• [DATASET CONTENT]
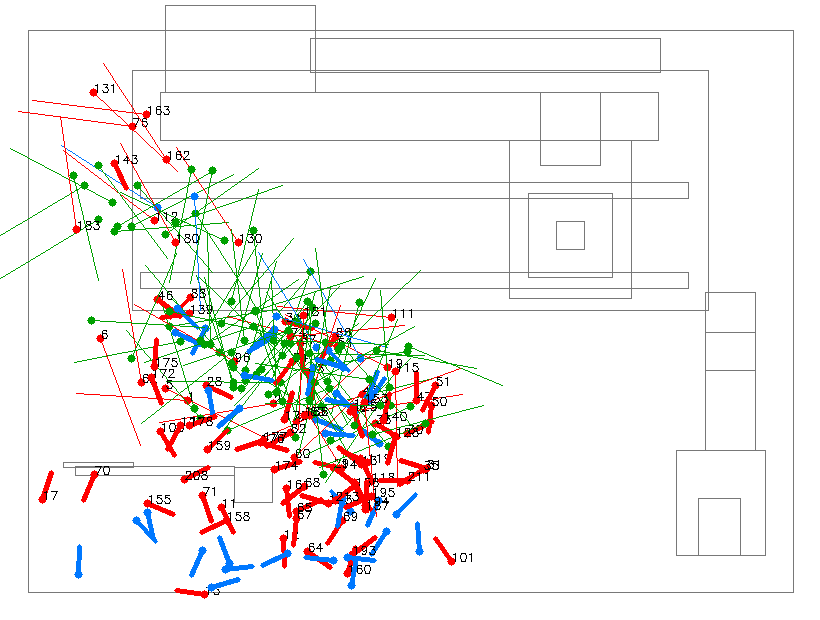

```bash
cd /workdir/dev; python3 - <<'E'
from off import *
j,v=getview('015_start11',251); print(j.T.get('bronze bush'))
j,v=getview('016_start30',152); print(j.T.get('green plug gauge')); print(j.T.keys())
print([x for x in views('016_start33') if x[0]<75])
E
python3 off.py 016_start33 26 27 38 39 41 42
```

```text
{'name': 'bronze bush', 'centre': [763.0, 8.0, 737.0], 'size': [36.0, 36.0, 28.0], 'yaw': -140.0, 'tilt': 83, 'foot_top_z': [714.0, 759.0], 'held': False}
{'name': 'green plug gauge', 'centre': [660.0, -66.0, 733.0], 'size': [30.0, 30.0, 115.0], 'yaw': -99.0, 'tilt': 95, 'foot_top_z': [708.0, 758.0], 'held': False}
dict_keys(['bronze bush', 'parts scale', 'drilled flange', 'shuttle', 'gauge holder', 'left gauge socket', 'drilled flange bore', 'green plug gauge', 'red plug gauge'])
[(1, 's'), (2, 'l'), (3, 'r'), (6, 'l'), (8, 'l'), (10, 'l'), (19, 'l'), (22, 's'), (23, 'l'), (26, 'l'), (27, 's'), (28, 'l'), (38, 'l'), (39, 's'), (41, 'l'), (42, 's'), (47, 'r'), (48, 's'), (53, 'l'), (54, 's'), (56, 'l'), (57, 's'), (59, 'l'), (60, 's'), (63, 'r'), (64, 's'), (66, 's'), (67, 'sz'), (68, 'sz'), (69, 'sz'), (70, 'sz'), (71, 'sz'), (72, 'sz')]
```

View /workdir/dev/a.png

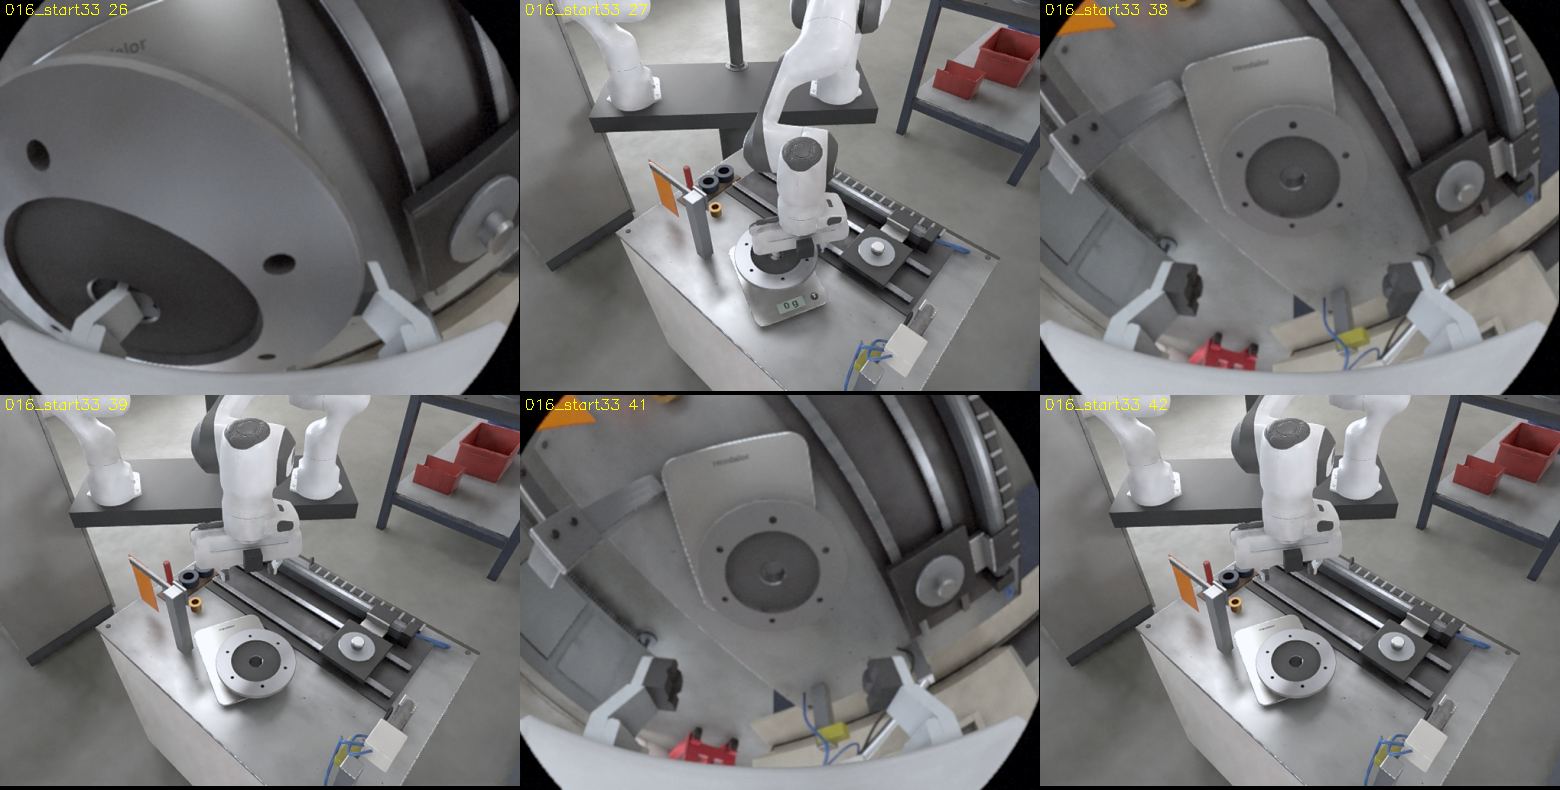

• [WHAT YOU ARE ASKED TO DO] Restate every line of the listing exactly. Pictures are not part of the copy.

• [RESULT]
```bash
cd /workdir/dev; python3 - <<'E'
from off import *
j,v=getview('015_start11',251); print(j.T.get('bronze bush'))
j,v=getview('016_start30',152); print(j.T.get('green plug gauge')); print(j.T.keys())
print([x for x in views('016_start33') if x[0]<75])
E
python3 off.py 016_start33 26 27 38 39 41 42
```

```text
{'name': 'bronze bush', 'centre': [763.0, 8.0, 737.0], 'size': [36.0, 36.0, 28.0], 'yaw': -140.0, 'tilt': 83, 'foot_top_z': [714.0, 759.0], 'held': False}
{'name': 'green plug gauge', 'centre': [660.0, -66.0, 733.0], 'size': [30.0, 30.0, 115.0], 'yaw': -99.0, 'tilt': 95, 'foot_top_z': [708.0, 758.0], 'held': False}
dict_keys(['bronze bush', 'parts scale', 'drilled flange', 'shuttle', 'gauge holder', 'left gauge socket', 'drilled flange bore', 'green plug gauge', 'red plug gauge'])
[(1, 's'), (2, 'l'), (3, 'r'), (6, 'l'), (8, 'l'), (10, 'l'), (19, 'l'), (22, 's'), (23, 'l'), (26, 'l'), (27, 's'), (28, 'l'), (38, 'l'), (39, 's'), (41, 'l'), (42, 's'), (47, 'r'), (48, 's'), (53, 'l'), (54, 's'), (56, 'l'), (57, 's'), (59, 'l'), (60, 's'), (63, 'r'), (64, 's'), (66, 's'), (67, 'sz'), (68, 'sz'), (69, 'sz'), (70, 'sz'), (71, 'sz'), (72, 'sz')]
```

View /workdir/dev/a.png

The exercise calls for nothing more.